“What would it mean to speak inwardly, instead of outwardly?”
The poet Saul Williams offers this rhetorical prompt about one minute into a track titled “Managing My Fear, What Fear Had Become,” off the quietly mesmerizing 2024 album by Shabaka (né Hutchings). I’ve been mulling over my answer to his question all year, because it holds an implicit skeleton key to so much of the music that resonated (yes, in all senses) across our improvisational sonic realm.
That Shabaka album, Perceive Its Beauty, Acknowledge Its Grace, was graciously received when it dropped in April. We made an episode of The Late Set about it, in which Shabaka reflected with sagacious candor about his decision to hang up the tenor saxophone in favor of hand-carved bamboo flutes. The clear parallel, then and now, was to another lithe, enthralling flute evangelist: André 3000, who caused a curious stir late last year with the release of his trippy nebula of an album, New Blue Sun.
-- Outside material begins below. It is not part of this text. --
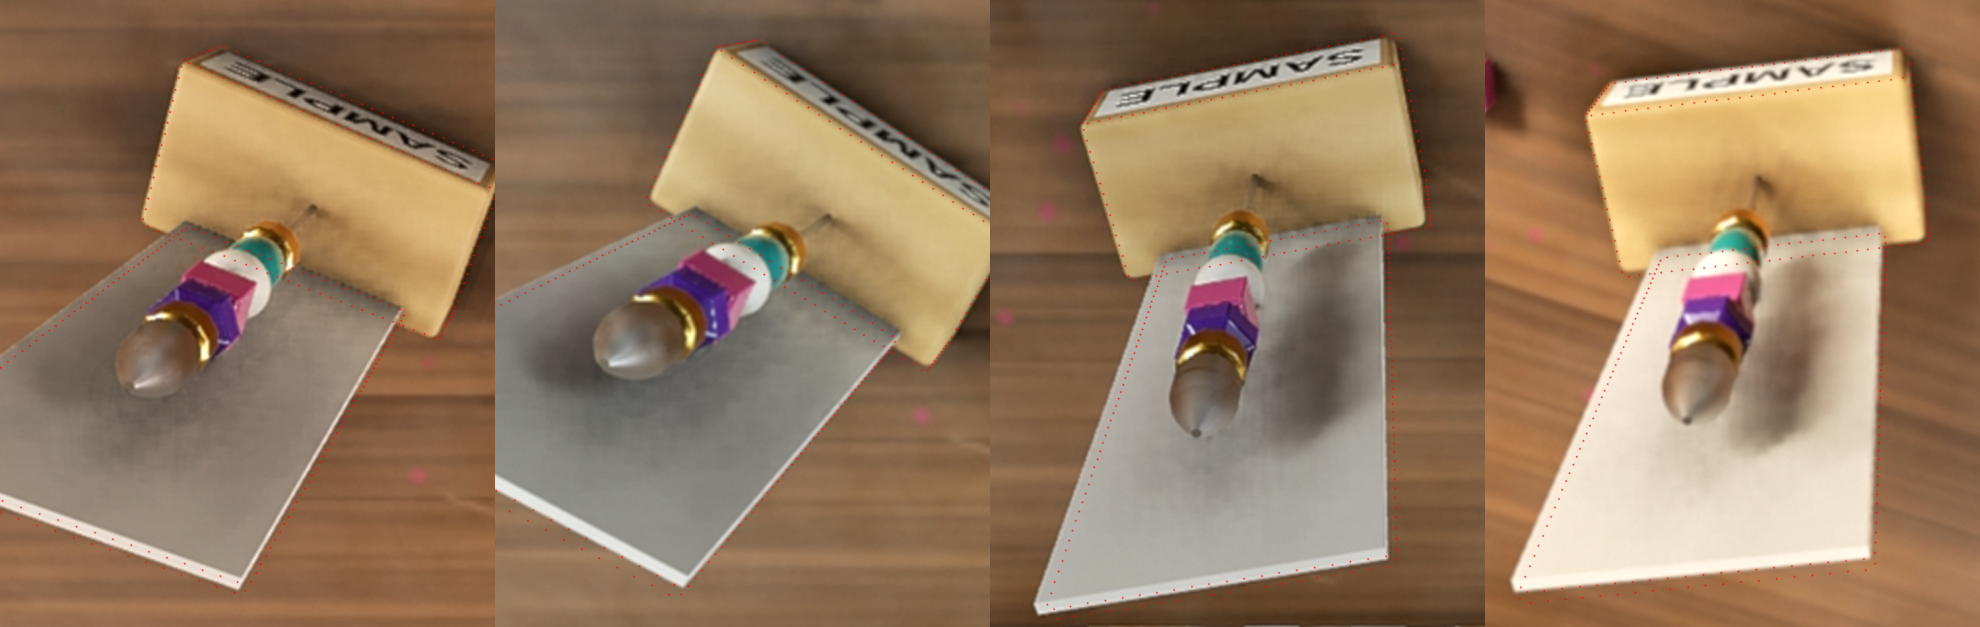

This morning, Shabaka dropped a new EP, Possession, with a different feature on each of its five tracks: rappers Billy Woods and E L U C I D, pianist Nduduzo Makhathini, bassist and vocalist esperanza spalding, and yes, André 3000 (who was only credited, in the watermarked advance copy I received, as SPECIAL GUEST).1 Here is that track, “To the Moon,” whose title has (I’ll presume with confidence) nothing to do with the 2024 Meghan Trainor tune, the 2011 role-playing video game, the mid-‘50s Ralph Kramden catchphrase, or the landmark 1902 film by Georges Méliès.
The release of this new flute-bro lovefest is a useful nudge, a reminder that I’ve been puzzling over our jazz-ambient moment for a while. As the year draws to a close, I think it’s time for some focused deliberation on this deliberately unfocused micro-genre, which has an outsize cachet among many listeners coming to improvised music anew. (For a lot of committed jazz fans, these artists don’t register, like at all.) For lack of a better catchall, I’m calling these artists “Soft Radicals,” for the distinctive balance of nurturing affectation and revolutionary intention in their art.
In addition to André 3000 and Shabaka, each of whom I saw in concert a few times this year, the cohort I’m talking about includes percussionist Carlos Niño, a New Blue Sun conduit and Shabaka copilot; keyboardist Surya Botofasina, a fellow traveler to all of the aforementioned; pianist Amaro Freitas, who struck a gentle balance of Brazilian pulse and Amazonian ambience (at times avec Shabaka); Ganavya, a South Indian devotional singer turned shape-shifting avant-gardener; and Nala Sinephro, a Caribbean-Belgian harpist and synth specialist evidently drawn to the eternal now.
It could also extend to the impeccably jazz-trained2 trombonists Kalia Vandever and Andy Clausen, each of whom released a carefully calibrated ambient solo album in the spring. It certainly extends to the late Alice Coltrane, whose Carnegie Hall Concert was among this year’s vault-sprung astonishments, and who looms as a lodestar for most of the artists I just mentioned (in some cases, almost to a fault).
Enough preamble. Let’s balance our chakras, tune our harp strings, and figure this out.